Ethanol is a common substrate for anaerobic microorganisms despite its high redox potential (E0' etha- nol/acetaldehyde = -190mV), which does not allow for NAD(+) reduction. How this thermodynamic barrier is overcome is largely unknown. The acetogenic bacterium Acetobacterium woodii can also grow on ethanol. The genome harbours 11 genes encoding putative alcohol dehydrogenases, but only one, adhE, was upregulated during growth on ethanol. The bifunctional acetaldehyde/ethanol dehydrogenase (AdhE) was purified from ethanol-grown cells.

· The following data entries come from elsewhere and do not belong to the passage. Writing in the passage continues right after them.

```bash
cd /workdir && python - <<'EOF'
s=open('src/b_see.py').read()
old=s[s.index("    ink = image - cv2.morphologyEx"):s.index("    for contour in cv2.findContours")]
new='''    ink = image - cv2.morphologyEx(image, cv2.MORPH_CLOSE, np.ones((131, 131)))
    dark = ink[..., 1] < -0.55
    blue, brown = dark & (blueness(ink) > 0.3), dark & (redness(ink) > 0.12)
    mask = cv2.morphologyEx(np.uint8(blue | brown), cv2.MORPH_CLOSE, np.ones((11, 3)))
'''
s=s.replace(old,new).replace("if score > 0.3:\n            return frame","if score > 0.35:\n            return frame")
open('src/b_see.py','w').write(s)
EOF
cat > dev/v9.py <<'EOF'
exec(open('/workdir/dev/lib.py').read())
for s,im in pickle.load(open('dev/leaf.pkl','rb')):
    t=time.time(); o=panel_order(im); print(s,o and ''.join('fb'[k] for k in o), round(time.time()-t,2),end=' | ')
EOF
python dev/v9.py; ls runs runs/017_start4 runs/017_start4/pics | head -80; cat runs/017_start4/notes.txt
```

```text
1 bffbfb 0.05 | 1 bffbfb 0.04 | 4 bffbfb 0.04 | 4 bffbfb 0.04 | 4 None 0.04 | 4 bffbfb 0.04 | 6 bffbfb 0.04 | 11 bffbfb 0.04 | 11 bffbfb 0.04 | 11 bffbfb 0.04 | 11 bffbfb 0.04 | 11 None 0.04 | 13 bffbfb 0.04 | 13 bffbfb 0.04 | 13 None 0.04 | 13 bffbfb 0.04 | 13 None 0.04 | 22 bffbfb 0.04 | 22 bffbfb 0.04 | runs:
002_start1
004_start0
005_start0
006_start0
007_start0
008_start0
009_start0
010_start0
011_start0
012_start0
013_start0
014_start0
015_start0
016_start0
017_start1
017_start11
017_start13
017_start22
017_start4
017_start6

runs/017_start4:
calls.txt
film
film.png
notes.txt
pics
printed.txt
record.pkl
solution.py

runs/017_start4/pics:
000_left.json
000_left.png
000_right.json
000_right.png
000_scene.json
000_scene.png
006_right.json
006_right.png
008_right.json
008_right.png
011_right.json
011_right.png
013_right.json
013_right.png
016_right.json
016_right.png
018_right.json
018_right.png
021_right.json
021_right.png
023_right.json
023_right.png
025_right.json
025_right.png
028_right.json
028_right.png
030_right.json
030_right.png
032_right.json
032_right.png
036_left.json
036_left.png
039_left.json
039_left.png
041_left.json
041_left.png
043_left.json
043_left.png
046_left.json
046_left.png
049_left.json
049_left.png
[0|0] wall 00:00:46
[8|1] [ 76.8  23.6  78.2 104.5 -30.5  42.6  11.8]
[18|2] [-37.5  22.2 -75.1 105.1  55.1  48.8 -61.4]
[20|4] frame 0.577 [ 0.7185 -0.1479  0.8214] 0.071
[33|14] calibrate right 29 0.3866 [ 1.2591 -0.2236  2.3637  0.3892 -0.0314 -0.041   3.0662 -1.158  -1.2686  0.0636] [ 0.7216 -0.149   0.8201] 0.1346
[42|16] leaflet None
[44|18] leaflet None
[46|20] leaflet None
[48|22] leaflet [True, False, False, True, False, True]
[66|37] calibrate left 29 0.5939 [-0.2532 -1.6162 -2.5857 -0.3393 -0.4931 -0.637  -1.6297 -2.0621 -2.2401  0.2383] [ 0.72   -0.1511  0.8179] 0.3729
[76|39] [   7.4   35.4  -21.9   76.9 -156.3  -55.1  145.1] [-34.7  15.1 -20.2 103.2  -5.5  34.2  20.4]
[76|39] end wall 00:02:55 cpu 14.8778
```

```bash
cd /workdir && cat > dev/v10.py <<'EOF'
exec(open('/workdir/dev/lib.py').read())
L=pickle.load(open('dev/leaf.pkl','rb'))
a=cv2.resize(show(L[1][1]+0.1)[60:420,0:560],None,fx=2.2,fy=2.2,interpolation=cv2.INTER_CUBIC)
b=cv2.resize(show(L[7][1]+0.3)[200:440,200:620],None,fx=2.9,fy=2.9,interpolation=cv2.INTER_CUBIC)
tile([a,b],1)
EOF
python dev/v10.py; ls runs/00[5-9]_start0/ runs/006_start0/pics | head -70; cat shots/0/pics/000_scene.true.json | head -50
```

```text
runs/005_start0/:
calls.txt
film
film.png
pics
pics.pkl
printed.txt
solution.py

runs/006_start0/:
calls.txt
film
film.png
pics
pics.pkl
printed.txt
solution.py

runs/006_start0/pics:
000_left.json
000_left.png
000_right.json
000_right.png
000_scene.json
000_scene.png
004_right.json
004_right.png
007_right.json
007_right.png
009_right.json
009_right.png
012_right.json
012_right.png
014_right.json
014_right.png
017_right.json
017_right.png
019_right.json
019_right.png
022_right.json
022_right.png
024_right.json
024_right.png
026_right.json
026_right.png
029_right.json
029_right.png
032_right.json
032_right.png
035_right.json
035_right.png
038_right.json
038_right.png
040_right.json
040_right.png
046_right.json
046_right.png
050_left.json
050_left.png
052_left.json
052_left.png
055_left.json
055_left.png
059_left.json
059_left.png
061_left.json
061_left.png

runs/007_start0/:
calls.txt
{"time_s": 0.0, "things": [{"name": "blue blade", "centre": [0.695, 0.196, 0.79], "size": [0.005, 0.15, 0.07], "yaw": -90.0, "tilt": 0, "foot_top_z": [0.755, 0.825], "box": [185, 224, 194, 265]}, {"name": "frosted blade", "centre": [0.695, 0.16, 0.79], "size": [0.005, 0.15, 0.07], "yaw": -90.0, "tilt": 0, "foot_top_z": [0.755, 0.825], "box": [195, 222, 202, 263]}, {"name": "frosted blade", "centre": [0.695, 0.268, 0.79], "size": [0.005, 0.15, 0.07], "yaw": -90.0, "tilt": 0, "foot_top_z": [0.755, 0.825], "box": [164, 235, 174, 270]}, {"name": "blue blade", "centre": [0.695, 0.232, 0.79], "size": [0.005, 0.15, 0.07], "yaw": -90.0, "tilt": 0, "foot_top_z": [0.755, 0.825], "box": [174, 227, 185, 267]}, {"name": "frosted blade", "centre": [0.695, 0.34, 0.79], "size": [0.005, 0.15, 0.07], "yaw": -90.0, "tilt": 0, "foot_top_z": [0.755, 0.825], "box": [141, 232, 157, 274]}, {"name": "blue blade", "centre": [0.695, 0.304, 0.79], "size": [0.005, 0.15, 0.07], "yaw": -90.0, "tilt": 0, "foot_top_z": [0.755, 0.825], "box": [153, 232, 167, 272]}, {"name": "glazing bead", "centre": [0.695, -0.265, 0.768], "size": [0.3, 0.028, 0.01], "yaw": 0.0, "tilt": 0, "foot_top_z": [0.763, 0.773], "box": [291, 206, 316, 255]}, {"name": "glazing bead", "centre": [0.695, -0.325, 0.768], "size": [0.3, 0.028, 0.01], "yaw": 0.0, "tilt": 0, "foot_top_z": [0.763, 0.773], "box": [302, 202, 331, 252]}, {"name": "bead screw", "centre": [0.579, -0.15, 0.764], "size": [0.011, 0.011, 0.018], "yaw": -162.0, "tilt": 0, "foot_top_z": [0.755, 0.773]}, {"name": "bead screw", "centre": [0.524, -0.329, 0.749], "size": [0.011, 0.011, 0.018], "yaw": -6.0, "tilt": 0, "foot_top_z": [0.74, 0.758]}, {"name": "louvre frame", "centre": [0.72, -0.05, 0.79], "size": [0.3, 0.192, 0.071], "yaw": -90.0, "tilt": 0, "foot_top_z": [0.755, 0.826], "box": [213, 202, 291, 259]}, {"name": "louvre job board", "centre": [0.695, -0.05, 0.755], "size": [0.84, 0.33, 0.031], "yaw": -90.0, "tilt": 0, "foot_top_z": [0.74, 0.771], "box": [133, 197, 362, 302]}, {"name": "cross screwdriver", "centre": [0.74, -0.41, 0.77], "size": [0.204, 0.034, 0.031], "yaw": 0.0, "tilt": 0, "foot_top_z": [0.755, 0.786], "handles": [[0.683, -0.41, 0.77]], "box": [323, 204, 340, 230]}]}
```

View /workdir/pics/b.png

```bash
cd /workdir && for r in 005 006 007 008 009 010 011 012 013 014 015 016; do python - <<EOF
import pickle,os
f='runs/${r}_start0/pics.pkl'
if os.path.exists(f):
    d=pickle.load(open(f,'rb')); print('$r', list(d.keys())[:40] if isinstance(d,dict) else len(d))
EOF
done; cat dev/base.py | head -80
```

It catalysed the NAD(+) - and CoA-dependent oxidation of ethanol via acetaldehyde to acetyl-CoA. The enzyme was regulated by free coenzyme A: in the absence of coenzyme A, the Km value for ethanol was shifted from 3.4 to 40 mM. The alcohol dehydrogenase domain could also oxidize 1-propanol and 1-butanol; however, the aldehyde dehydrogenase domain was highly specific for acetaldehyde as substrate. Apparently, the bifunctional AdhE allows for NAD(+) reduction by lowering the concentration of acetaldehyde, which makes the first oxidation reaction thermodynamically feasible.